Message from the Chair

 department chair

The Cal Poly History Department is deeply proud of our recent graduates and current students and thankful for your continued support and friendship.

2014-15 was another year of achievement and excellence for our department. Fifty undergraduates and 10 graduate students earned history degrees, entering the world more knowledgeable and equipped with sharpened writing and analytic skills. Thirty students participated in the department’s internship program (HIST 467), gaining advanced experience for future careers. Support from our network of donors enabled the department to award 14 merit-based scholarships and writing prizes, which facilitate our students’ ongoing success.
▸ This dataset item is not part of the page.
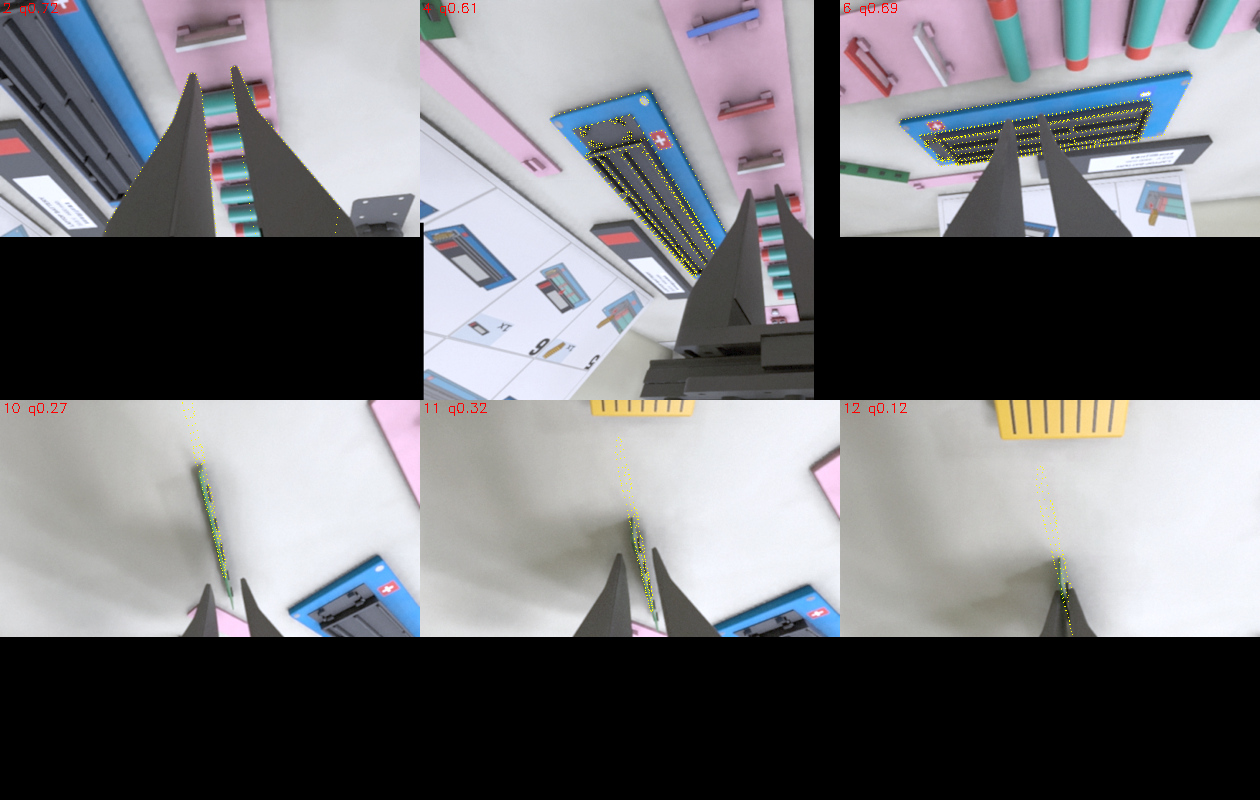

The past year also brought exciting growth and changes to our department team. Two newly hired faculty, Dr. Anne "Andie" Reid and Dr. Brian Beaton, joined us and began teaching in the fall. Reid comes to us from Cal State Los Angeles with a doctorate from the University of Southern California and specialties in the history of California and the Spanish-American borderlands. Beaton joins us from the University of Pittsburgh with a doctorate from the University of Toronto and will expand our offerings in the history of science and technology, digital history, and modern U.S. history. For 2015-16 we will be conducting a search for a historian of Latin America.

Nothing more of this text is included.